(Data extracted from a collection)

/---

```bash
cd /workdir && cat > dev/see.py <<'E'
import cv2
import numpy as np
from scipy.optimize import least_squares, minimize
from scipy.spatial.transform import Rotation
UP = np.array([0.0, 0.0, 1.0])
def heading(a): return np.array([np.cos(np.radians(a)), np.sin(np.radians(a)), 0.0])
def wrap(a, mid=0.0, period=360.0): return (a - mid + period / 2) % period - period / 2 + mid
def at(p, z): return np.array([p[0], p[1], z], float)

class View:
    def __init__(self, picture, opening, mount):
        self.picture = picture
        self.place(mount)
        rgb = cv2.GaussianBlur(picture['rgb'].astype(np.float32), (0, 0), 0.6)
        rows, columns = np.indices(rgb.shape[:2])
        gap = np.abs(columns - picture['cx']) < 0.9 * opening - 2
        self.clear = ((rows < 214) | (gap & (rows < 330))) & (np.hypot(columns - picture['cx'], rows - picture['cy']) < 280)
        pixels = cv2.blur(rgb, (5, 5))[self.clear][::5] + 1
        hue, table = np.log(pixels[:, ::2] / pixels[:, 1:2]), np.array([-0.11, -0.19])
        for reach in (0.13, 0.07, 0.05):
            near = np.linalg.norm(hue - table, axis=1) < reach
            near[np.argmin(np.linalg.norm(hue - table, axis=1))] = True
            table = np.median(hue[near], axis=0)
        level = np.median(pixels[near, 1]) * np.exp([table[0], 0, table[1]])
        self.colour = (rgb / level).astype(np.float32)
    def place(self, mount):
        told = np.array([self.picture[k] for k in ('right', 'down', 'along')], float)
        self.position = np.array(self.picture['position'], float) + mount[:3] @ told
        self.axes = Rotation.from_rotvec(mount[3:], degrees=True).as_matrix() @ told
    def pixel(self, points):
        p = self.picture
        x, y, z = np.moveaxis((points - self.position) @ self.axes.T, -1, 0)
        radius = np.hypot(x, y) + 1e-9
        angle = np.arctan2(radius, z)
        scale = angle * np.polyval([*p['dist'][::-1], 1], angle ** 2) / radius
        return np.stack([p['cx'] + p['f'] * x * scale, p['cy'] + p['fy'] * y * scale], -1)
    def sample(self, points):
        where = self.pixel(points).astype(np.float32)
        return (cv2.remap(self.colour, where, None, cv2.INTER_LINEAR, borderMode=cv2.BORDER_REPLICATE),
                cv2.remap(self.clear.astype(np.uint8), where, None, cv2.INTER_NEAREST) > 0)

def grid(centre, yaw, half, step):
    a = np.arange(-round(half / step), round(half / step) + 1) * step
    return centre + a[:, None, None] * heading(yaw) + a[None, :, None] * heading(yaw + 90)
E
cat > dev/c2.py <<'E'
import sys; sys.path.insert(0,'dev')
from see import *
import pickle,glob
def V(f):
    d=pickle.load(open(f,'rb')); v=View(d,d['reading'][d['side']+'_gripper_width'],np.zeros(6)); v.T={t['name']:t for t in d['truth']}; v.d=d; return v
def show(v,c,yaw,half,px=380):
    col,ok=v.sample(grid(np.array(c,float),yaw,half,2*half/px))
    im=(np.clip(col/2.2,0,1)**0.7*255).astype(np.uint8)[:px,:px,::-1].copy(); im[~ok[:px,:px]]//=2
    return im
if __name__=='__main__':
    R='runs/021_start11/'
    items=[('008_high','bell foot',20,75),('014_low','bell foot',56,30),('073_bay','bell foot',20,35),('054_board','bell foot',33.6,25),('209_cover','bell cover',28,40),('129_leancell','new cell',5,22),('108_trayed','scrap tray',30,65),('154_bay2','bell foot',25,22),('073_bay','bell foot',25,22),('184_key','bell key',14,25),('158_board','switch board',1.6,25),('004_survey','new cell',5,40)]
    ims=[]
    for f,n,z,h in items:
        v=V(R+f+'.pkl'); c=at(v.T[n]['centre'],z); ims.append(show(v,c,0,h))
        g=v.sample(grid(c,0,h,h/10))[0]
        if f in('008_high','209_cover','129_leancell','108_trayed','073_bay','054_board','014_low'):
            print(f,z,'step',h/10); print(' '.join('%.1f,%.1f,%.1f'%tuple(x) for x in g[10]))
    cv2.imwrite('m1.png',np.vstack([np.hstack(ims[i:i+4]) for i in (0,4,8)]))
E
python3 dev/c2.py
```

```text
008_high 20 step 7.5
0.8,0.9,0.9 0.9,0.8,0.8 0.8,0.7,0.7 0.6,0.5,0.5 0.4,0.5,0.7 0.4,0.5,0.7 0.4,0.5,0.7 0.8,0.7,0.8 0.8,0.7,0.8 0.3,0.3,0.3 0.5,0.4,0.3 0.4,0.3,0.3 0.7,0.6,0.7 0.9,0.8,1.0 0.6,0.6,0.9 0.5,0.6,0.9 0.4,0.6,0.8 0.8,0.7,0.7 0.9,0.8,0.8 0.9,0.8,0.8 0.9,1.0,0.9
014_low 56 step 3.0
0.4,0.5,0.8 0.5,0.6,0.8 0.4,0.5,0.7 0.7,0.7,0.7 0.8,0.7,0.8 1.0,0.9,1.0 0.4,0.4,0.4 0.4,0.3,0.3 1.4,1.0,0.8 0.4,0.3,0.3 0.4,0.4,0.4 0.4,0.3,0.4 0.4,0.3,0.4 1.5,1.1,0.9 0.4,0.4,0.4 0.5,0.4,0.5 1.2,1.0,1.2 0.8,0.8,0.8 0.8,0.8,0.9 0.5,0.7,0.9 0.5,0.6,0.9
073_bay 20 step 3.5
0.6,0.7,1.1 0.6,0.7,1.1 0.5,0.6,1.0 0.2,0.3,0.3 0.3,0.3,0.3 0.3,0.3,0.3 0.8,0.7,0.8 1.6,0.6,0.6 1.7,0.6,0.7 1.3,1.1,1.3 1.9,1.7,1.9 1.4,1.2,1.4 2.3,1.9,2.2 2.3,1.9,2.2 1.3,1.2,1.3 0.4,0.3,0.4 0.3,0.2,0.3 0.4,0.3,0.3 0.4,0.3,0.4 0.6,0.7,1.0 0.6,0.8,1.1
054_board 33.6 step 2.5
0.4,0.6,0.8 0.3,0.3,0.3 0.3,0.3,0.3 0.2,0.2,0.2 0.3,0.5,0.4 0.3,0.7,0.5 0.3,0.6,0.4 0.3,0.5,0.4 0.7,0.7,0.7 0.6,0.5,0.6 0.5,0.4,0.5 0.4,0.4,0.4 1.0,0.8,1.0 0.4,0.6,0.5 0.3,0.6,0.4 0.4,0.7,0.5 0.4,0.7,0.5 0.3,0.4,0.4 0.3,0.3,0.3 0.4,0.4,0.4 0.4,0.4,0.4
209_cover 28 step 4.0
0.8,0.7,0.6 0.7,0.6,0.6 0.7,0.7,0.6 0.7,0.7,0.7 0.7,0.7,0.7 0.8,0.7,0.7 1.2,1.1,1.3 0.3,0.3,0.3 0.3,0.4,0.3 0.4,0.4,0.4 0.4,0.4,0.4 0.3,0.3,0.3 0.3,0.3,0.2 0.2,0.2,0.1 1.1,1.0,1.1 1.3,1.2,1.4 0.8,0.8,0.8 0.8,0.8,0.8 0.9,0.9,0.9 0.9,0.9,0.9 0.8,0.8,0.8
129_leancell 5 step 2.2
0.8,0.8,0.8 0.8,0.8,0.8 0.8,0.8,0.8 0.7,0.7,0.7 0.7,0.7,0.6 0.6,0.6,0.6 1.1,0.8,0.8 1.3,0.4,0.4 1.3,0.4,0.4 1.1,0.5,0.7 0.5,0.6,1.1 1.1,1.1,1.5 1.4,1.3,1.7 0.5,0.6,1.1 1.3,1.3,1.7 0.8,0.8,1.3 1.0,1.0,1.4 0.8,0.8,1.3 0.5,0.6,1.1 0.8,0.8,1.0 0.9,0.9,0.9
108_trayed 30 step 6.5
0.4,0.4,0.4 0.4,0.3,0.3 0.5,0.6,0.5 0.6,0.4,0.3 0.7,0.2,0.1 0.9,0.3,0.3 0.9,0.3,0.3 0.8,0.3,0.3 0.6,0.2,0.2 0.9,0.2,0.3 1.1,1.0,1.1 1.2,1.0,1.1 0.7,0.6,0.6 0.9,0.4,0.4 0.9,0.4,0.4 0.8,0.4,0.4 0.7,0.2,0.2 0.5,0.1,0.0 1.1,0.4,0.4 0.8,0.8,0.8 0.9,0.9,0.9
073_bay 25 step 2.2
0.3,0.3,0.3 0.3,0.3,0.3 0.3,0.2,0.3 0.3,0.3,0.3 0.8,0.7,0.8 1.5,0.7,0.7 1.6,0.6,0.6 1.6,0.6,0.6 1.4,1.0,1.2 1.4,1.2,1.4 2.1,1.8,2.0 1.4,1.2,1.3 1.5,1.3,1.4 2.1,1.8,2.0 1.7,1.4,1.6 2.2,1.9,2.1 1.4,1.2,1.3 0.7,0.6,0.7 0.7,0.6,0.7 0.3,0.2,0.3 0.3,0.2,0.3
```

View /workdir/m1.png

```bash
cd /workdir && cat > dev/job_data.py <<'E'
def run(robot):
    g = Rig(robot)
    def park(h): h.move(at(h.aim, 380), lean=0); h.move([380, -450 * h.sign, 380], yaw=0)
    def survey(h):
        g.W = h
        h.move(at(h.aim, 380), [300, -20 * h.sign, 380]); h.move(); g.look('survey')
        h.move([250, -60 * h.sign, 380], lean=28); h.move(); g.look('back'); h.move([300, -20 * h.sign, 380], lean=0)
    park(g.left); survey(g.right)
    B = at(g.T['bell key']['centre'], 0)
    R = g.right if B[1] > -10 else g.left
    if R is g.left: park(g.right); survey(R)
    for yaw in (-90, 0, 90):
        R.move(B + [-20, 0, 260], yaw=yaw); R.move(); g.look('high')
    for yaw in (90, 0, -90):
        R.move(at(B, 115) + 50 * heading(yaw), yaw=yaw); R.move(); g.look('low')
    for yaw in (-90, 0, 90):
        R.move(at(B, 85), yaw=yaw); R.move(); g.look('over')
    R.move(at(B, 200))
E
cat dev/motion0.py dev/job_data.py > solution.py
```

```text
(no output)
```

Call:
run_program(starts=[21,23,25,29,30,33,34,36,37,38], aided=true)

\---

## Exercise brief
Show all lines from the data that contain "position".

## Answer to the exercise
        self.position = np.array(self.picture['position'], float) + mount[:3] @ told
        x, y, z = np.moveaxis((points - self.position) @ self.axes.T, -1, 0)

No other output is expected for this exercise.